A group of tourists went on safari to a game reserve. The game warden wanted to know how many of the tourists saw Leopard (\(L\)), Cheetah (\(C\)) or Rhino (\(R\)). The results are given as follows.

     5 of the tourists saw all three

     7 saw Leopard and Rhino

     1 saw Cheetah and Leopard but not Rhino

     4 saw Leopard only

     3 saw Cheetah only

     9 saw Rhino only

Draw a Venn diagram to show this information.

[4]
a.

There were 25 tourists in the group and every tourist saw at least one of the three types of animal.

Find the number of tourists that saw Cheetah and Rhino but not Leopard.

[2]
b.

There were 25 tourists in the group and every tourist saw at least one of the three types of animal.

Calculate the probability that a tourist chosen at random from the group

(i)     saw Leopard;

(ii)     saw only one of the three types of animal;

(iii)     saw only Leopard, given that he saw only one of the three types of animal.

[6]
c.

There were 25 tourists in the group and every tourist saw at least one of the three types of animal.

If a tourist chosen at random from the group saw Leopard, find the probability that he also saw Cheetah.

[2]
d.

Markscheme

     (A1)(A1)(A1)(A1)

 

Note: Award (A1) for rectangle and three labelled intersecting circles (the rectangle need not be labelled), (A1) for 5, (A1) for 2 and 1, (A1) for 4, 3 and 9.

 

[4 marks]

a.

\(25 - (5 + 2 + 1 + 4 + 3 + 9)\)     (M1)

 

Notes: Award (M1) for their \(5 + 2 + 1 + 4 + 3 + 9\) seen even if total is greater than \(25\).

     Do not award (A1)(ft) if their total is greater than \(25\).

 

\( = 1\)     (A1)(ft)(G2)

[2 marks]

b.

(i)   \(\frac{{12}}{{25}}{\text{ }}(0.48,{\text{ }}48\% )\)     (A1)(ft)(A1)(G2)

 

Notes: Award (A1)(ft) for numerator, (A1) for denominator.

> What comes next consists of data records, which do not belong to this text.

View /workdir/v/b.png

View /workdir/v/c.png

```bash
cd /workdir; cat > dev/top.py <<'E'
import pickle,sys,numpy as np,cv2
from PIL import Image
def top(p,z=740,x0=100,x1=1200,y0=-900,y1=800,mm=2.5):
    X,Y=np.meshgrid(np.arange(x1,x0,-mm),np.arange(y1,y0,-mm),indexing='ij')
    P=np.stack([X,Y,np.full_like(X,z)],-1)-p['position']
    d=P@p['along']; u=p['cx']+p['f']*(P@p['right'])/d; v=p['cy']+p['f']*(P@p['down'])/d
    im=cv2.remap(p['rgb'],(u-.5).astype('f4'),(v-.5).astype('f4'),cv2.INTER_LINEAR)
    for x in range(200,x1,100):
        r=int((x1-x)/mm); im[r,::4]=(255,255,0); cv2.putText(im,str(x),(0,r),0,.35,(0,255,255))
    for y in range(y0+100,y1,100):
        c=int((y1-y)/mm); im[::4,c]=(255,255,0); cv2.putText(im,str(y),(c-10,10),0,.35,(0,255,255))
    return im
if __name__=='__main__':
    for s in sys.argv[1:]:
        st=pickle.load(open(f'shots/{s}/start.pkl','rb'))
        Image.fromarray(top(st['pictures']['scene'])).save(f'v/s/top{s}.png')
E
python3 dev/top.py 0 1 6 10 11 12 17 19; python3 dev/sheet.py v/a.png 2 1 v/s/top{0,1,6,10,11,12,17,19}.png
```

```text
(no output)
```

     Follow through from Venn diagram.

 

(ii)     \(\frac{{16}}{{25}}{\text{ }}(0.64,{\text{ }}64\% )\)     (A1)(A1)(G2)

 

Notes: Award (A1) for numerator, (A1) for denominator.

     There is no follow through; all information is given.

 

(iii)     \(\frac{4}{{16}}{\text{ }}(0.25,{\text{ }}25\% )\))     (A1)(A1)(ft)(G2)

 

Notes: Award (A1) for numerator, (A1)(ft) for denominator.

     Follow through from part (c)(ii) only.

 

[6 marks]

c.

\(\frac{6}{{12}}{\text{ }}(0.5,{\text{ }}50\% )\)     (A1)(A1)(ft)(G2)

 

Notes: Award (A1) for numerator, (A1)(ft) for denominator.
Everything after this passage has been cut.